WHISPERのテキストには誤りがあります。「その追放されたカードと共通する好きな色のマナ」は「その追放されているカードの色1色のマナ」と読み替えて下さい。
Moxの名を冠する0マナのマナ・アーティファクト。アーティファクトでないカードを刻印することで、カード・アドバンテージを代償にマナ加速をする。ミラディンを代表する人気レアの1枚であり、シングルカード価格も高額。
モックス・ダイアモンド/Mox Diamondの修正版として作られたカードではあるが、それに負けず劣らず強力。そちらと異なり土地を失うことがないので、投入される土地の枚数が少ない速攻型デッキにとってはむしろこちらの方が重宝する。また、多色化に貢献したそちらと異なり、こちらはどちらかというと単色デッキ向けという点でも噛み合っている。
メリットもデメリットも大きいため、手放しで使える様なカードではない。デッキタイプを問わず様々なデッキに採用されていたが、何枚採用するかはプレイヤーの好みやメタゲームによって大きく異なる。特に超高速の環境ならばスピードアップのために採用されることが多い。例えば、極悪コンボが荒れ狂ったプロツアーニューオーリンズ03では、環境の高速化に合わせコントロールデッキにまで採用されていた(例:横須賀智裕のセプターサイカ)。基本的に言えば、ゴブヴァンテージのように失ったアドバンテージをマナ加速によりすぐに回復できるデッキや、ストンピィなど序盤から強力な2~3マナ域のパーマネントを出すことの意義が大きいデッキに向いている。
ミラディン・ブロック当時はビッグ・レッドやゴブリン召集、スライといった赤系デッキによく採用された。例えば炎歩スリス/Slith Firewalkerを1ターン目に唱えられるなど、序盤の爆発力を重視する赤の戦略に噛み合っていたためであろう。なお当時速攻デッキの花形であった親和デッキは有色の呪文が少なく、ブルード親和では利用されたものの、電結親和型ではほとんど使われなかったようだ。
レガシーにおいては、ドラゴン・ストンピィやその後継の赤単プリズンなどの各種ストンピィデッキで採用され、虚空の杯/Chalice of the Voidや三なる宝球/Trinisphereを設置して出足を遅らせつつ、相手が立ち直る前に強力なクロックで決着をつけるという黄金パターンに貢献している。また、The Spyは全ての土地が色を持つスペルランドという性質上、追放するカードに困りにくく、マナ加速の選択肢として選ばれる場合がある。
- Chrome(クロム)とは、金属の一種。他の元素と混ぜ合わせることでさまざまな色の合金を作り出すことができることで有名。
- 2009年度のグランプリの本戦参加者全員に新規イラストのプロモーション・カードが配布された。またエターナルマスターズにはさらに新規のイラストで収録、その際に稀少度が神話レアに格上げされた。

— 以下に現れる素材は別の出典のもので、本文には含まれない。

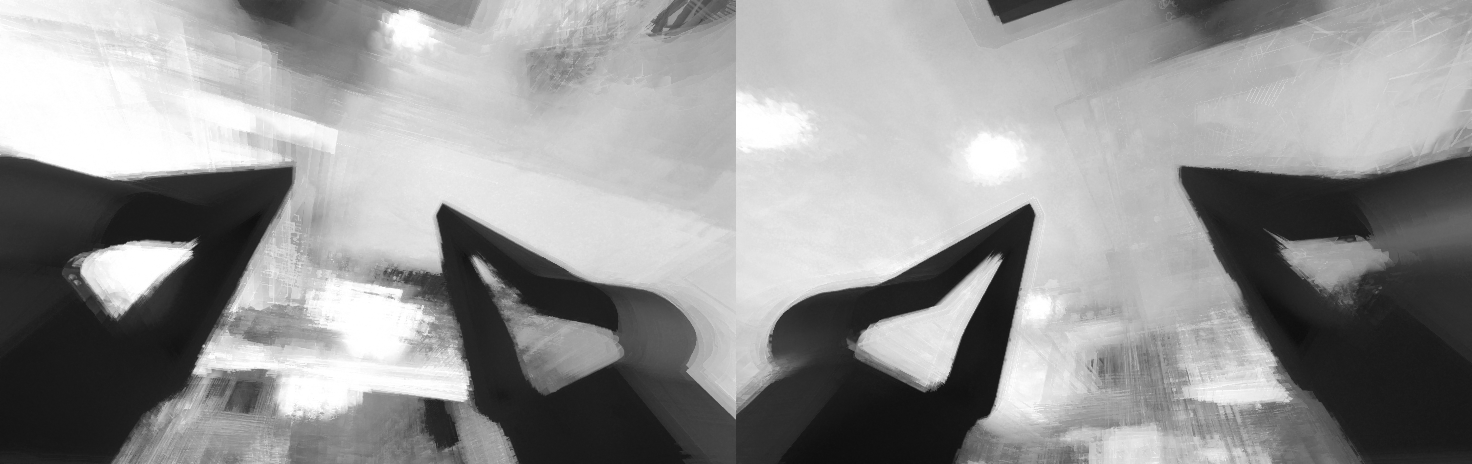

- 霊気走破のスペシャルゲストでは、発明博覧会/Inventors' Fairの展示品が一般流通するようになったというフレイバーで再録された(イラスト)。
- 実際にKaladesh Inventionsにも収録されているが、スペシャルゲスト版とはデザインが異なる(Kaladesh Inventions版イラスト)。
発明博覧会で受賞したフェーレン・ジブラル氏の逸品が、今では一般人が利用できるようになった。(出典:霊気走破スペシャルゲスト版)
[編集] ルール
- カードを刻印しなかった(できなかった)場合、マナを出すことはできない。
- 「〜してもよい」なので、戦場に出した際に何も刻印しない事を選ぶのも適正である。マナ基盤としての意味はなさなくなるが、爆片破/Shrapnel Blastの餌にしたり、親和やストームを稼いだりといった利用法がある。
- 有色アーティファクトやドライアドの東屋/Dryad Arborは色を持つが、アーティファクトや土地であるため刻印できない。
- アーティファクトでも土地でもない無色のカードを刻印することができるが、マナは出せない。出るのは「好きな"色"のマナ」であって「好きな"タイプ"のマナ」ではないからである。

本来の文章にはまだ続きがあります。